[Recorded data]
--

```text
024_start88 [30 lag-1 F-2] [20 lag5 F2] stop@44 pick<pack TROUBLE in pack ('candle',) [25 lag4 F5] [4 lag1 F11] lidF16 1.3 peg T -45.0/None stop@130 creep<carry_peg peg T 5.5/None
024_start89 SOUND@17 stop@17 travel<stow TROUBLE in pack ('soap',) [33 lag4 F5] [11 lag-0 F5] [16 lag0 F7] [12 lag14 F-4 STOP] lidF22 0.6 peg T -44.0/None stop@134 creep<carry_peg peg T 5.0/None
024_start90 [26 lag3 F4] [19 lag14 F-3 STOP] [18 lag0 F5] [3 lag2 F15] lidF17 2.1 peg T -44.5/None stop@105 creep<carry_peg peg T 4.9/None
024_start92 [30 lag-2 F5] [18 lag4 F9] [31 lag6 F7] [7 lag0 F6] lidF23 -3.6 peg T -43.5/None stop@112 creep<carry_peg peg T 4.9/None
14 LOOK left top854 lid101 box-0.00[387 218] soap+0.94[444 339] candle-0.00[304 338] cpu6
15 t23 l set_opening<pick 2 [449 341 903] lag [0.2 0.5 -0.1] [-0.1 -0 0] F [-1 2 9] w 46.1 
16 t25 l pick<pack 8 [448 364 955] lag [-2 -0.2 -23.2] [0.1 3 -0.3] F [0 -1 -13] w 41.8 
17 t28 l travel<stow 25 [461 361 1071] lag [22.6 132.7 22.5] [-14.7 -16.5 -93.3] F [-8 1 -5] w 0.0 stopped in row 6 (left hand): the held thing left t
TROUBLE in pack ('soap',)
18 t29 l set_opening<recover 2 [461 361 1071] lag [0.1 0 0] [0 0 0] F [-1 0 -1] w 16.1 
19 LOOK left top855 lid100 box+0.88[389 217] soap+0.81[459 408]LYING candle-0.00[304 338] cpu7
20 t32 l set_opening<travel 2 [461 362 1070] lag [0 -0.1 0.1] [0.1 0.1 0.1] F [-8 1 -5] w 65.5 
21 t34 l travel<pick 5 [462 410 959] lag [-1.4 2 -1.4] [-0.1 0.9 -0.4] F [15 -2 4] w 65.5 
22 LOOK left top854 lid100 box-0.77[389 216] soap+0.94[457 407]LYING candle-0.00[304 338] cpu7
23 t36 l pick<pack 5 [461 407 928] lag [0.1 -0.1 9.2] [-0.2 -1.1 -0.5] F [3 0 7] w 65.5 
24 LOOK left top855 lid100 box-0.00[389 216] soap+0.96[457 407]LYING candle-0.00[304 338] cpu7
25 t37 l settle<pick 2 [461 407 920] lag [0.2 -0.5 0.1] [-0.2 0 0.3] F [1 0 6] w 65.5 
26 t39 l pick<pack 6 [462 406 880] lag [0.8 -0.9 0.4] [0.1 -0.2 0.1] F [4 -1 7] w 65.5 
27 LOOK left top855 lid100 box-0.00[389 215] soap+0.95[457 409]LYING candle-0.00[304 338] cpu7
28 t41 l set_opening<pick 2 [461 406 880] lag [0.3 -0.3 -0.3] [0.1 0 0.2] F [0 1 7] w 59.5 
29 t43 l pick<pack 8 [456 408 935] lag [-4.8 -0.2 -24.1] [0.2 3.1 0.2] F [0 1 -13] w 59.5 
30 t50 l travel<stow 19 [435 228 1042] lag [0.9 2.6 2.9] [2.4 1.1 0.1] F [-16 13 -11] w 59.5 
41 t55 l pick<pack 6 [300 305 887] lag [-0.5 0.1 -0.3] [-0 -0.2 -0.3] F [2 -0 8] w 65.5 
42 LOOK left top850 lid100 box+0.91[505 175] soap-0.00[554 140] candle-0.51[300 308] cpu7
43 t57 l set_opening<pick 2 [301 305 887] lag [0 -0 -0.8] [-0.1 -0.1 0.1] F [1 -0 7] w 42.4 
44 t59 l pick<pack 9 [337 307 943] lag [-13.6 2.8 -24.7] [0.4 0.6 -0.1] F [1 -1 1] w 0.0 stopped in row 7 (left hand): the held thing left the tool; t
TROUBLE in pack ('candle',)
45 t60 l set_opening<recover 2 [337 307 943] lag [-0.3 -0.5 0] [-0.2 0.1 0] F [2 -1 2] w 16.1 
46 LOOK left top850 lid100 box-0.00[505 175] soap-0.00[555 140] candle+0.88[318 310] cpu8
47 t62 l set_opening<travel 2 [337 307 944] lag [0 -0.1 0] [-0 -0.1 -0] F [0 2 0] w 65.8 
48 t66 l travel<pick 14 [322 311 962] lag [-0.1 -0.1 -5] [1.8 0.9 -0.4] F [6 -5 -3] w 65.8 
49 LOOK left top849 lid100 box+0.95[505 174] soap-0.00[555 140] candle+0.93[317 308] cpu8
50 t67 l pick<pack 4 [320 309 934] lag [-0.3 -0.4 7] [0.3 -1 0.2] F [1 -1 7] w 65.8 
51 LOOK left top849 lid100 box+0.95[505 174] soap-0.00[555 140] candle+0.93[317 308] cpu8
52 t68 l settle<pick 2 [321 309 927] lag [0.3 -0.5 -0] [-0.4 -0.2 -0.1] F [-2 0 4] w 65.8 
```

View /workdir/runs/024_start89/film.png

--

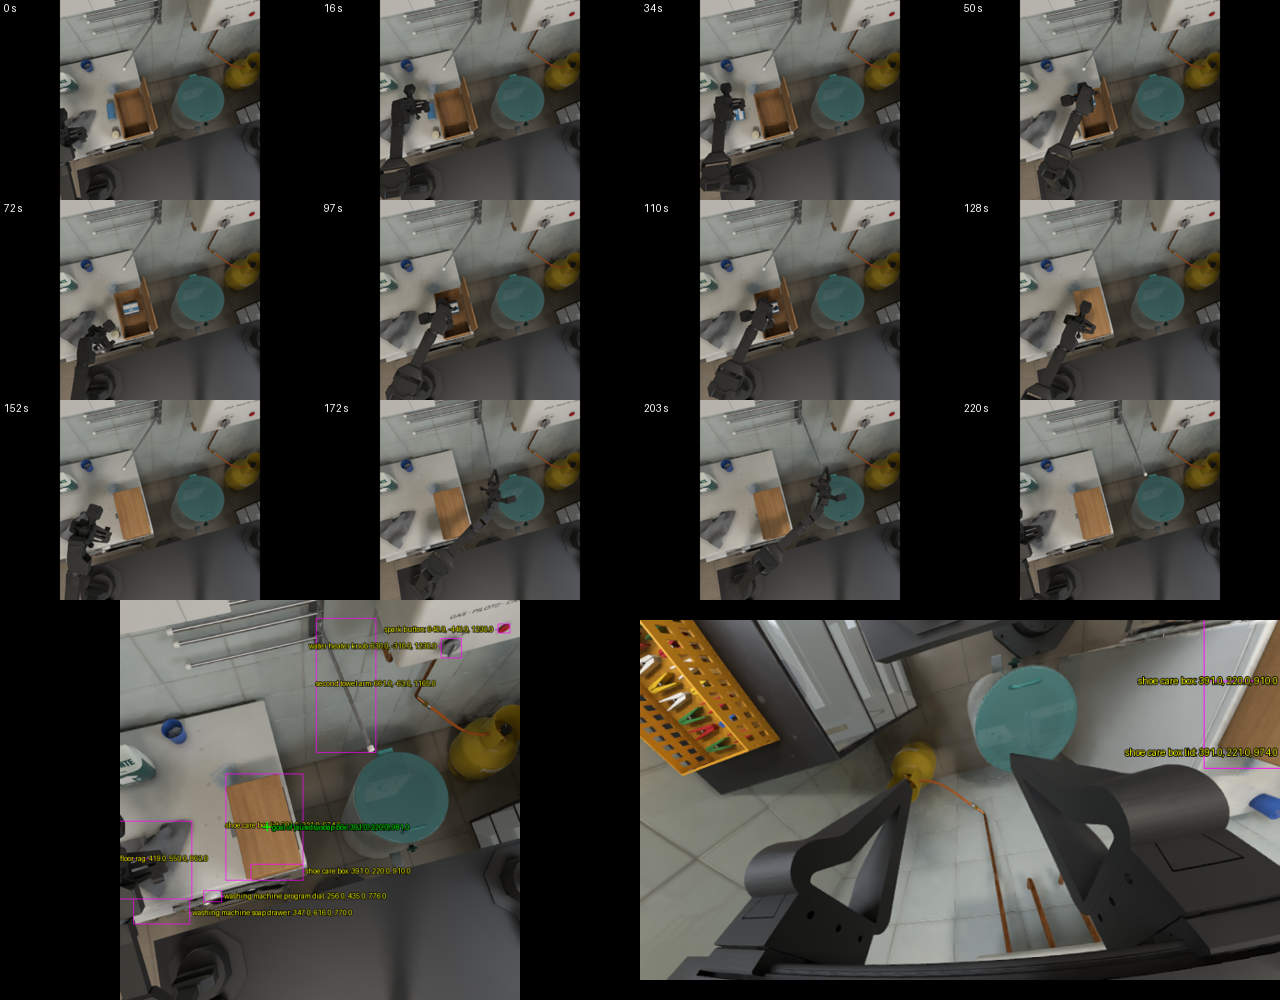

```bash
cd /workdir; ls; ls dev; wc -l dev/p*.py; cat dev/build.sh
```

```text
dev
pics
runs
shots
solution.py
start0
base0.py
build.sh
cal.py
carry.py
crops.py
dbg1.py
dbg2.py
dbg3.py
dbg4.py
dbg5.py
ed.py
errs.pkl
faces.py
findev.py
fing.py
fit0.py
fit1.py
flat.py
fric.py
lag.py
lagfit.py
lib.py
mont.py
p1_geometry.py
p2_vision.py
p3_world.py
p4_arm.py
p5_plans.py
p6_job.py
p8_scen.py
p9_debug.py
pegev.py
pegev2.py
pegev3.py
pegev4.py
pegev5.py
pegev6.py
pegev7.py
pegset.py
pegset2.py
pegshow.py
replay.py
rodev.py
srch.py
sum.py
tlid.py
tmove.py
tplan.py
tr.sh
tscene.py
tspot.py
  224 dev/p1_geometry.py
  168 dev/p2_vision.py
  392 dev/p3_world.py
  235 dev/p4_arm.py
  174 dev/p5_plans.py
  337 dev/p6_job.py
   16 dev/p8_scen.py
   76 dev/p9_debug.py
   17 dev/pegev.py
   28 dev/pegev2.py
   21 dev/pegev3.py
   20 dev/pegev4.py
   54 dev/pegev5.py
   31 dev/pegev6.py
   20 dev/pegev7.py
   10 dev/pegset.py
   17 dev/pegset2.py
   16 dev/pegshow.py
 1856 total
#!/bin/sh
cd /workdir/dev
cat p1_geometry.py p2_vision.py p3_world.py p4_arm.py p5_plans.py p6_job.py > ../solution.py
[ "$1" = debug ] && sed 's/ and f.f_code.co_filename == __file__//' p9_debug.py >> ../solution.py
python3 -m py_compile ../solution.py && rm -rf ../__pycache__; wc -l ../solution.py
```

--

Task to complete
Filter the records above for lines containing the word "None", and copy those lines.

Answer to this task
024_start88 [30 lag-1 F-2] [20 lag5 F2] stop@44 pick<pack TROUBLE in pack ('candle',) [25 lag4 F5] [4 lag1 F11] lidF16 1.3 peg T -45.0/None stop@130 creep<carry_peg peg T 5.5/None
024_start89 SOUND@17 stop@17 travel<stow TROUBLE in pack ('soap',) [33 lag4 F5] [11 lag-0 F5] [16 lag0 F7] [12 lag14 F-4 STOP] lidF22 0.6 peg T -44.0/None stop@134 creep<carry_peg peg T 5.0/None
024_start90 [26 lag3 F4] [19 lag14 F-3 STOP] [18 lag0 F5] [3 lag2 F15] lidF17 2.1 peg T -44.5/None stop@105 creep<carry_peg peg T 4.9/None
024_start92 [30 lag-2 F5] [18 lag4 F9] [31 lag6 F7] [7 lag0 F6] lidF23 -3.6 peg T -43.5/None stop@112 creep<carry_peg peg T 4.9/None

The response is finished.